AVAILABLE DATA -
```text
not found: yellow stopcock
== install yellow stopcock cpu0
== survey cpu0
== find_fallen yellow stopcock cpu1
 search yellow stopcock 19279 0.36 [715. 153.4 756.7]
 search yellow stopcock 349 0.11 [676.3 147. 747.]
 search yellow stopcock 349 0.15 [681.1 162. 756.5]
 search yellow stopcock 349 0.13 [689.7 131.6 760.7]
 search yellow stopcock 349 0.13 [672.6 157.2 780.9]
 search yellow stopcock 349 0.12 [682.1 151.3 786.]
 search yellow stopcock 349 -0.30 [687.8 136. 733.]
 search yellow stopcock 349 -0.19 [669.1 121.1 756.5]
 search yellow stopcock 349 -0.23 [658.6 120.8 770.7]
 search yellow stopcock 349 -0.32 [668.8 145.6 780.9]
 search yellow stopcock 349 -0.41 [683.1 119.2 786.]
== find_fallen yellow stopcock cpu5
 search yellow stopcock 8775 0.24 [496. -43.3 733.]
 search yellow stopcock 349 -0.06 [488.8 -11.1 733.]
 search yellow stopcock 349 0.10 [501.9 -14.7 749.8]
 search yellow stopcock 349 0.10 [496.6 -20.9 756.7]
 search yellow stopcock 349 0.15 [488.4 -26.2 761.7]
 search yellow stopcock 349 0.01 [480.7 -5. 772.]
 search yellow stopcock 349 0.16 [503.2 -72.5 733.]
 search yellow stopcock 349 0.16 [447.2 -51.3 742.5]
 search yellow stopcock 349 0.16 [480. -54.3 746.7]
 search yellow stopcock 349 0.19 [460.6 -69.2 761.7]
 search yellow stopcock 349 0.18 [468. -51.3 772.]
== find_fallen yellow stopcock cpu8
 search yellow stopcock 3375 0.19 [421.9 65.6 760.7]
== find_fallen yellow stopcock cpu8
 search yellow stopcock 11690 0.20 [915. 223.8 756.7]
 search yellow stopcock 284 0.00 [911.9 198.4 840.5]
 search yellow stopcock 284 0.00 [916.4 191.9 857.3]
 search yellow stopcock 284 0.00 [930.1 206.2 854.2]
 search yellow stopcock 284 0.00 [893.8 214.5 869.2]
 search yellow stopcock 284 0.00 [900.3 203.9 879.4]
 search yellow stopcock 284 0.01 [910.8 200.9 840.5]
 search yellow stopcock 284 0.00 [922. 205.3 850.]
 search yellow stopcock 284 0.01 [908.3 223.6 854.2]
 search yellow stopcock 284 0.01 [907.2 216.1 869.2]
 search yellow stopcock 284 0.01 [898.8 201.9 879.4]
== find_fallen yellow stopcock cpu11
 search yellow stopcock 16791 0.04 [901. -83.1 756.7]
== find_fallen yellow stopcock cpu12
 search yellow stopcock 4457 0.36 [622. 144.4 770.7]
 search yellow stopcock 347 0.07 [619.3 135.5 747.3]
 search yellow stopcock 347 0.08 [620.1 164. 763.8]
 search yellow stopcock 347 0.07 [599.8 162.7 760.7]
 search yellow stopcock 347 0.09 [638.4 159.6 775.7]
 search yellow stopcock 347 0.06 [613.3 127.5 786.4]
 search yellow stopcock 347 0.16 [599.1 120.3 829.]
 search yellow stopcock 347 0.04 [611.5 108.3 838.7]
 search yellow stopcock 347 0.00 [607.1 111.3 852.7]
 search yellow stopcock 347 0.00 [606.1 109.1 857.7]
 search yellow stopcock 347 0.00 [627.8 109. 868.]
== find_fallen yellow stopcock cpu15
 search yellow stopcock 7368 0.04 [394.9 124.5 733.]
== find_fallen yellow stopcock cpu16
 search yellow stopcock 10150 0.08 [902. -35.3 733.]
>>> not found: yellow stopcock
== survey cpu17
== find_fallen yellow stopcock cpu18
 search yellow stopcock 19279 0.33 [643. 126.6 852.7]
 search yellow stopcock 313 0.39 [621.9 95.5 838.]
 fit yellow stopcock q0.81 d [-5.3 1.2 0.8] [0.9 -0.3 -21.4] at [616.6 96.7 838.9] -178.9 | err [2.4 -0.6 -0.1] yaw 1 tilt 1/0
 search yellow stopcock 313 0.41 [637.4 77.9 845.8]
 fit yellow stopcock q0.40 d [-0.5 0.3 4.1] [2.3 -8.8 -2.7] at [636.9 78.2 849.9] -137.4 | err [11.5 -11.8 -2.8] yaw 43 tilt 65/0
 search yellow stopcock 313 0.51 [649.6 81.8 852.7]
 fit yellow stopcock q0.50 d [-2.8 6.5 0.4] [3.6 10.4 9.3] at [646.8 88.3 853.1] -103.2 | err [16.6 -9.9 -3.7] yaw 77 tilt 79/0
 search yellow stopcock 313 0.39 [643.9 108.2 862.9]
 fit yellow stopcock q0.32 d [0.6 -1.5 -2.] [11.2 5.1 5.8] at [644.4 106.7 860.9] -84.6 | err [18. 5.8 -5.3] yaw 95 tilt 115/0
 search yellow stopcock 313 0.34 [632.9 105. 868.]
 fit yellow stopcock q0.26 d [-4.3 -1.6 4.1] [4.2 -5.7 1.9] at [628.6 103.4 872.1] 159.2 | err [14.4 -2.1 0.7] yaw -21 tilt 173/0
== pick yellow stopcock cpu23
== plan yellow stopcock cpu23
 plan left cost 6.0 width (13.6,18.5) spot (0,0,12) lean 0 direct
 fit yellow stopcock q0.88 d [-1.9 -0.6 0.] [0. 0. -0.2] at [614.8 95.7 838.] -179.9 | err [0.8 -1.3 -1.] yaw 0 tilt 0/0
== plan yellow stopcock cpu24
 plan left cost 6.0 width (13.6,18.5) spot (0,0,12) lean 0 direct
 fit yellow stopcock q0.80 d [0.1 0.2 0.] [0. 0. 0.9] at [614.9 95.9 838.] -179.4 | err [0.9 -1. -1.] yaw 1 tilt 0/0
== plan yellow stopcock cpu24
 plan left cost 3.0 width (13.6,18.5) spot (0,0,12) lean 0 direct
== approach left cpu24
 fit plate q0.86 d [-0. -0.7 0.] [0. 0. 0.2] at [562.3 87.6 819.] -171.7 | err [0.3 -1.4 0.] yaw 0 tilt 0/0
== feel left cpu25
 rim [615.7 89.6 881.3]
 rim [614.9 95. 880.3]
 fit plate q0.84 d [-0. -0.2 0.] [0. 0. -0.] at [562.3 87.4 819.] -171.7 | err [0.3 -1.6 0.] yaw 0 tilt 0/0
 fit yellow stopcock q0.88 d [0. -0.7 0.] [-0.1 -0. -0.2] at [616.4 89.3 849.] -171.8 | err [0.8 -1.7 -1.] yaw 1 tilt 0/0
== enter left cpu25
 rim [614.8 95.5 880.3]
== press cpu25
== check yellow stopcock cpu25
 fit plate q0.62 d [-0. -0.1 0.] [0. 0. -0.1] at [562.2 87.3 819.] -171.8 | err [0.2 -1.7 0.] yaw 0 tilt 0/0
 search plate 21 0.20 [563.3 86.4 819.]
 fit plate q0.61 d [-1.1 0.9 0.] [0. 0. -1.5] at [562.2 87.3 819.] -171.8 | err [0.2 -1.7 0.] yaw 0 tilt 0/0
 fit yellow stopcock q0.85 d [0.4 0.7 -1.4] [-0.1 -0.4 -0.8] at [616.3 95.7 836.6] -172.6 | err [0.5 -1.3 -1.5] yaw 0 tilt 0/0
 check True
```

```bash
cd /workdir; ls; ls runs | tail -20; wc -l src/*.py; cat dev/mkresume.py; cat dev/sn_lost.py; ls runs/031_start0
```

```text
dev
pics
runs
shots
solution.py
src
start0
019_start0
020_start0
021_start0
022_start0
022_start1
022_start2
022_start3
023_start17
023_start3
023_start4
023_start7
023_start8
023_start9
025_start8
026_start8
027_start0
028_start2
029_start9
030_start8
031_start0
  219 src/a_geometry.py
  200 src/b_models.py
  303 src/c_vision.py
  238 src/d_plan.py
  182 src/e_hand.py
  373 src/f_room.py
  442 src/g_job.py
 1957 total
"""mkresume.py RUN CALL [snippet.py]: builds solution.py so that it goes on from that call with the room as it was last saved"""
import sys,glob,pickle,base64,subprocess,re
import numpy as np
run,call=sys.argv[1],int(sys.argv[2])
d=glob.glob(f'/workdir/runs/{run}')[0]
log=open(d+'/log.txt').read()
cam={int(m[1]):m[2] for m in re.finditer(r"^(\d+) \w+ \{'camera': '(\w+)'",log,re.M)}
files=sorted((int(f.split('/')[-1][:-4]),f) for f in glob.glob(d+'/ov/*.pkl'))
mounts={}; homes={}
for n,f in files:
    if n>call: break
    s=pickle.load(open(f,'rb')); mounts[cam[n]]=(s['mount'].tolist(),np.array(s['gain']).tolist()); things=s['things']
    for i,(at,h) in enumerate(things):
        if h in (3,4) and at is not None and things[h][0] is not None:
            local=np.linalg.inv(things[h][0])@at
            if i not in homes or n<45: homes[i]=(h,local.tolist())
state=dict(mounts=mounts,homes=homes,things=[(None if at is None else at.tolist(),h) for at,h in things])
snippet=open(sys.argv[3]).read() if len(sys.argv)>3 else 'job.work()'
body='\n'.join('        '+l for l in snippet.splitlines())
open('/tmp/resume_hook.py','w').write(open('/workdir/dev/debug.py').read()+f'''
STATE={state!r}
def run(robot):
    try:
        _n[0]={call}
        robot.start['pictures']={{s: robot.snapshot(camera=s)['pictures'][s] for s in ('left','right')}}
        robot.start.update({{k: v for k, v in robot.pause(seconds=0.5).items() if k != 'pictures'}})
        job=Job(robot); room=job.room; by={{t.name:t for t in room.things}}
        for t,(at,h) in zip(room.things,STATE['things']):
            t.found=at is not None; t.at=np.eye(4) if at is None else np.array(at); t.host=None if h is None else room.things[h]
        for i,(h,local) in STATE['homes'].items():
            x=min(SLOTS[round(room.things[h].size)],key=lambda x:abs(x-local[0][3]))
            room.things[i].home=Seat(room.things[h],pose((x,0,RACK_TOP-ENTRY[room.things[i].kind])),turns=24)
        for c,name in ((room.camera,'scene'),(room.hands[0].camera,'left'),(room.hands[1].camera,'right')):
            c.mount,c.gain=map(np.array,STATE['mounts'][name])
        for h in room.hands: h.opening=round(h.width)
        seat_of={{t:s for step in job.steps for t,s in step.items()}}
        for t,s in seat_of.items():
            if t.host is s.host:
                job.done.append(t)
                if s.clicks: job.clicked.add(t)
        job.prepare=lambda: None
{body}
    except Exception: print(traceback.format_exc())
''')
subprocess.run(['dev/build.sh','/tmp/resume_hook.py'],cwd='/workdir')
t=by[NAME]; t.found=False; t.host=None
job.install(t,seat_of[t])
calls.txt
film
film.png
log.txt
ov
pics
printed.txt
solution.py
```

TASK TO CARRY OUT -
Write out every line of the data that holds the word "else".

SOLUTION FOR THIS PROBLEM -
state=dict(mounts=mounts,homes=homes,things=[(None if at is None else at.tolist(),h) for at,h in things])
snippet=open(sys.argv[3]).read() if len(sys.argv)>3 else 'job.work()'
            t.found=at is not None; t.at=np.eye(4) if at is None else np.array(at); t.host=None if h is None else room.things[h]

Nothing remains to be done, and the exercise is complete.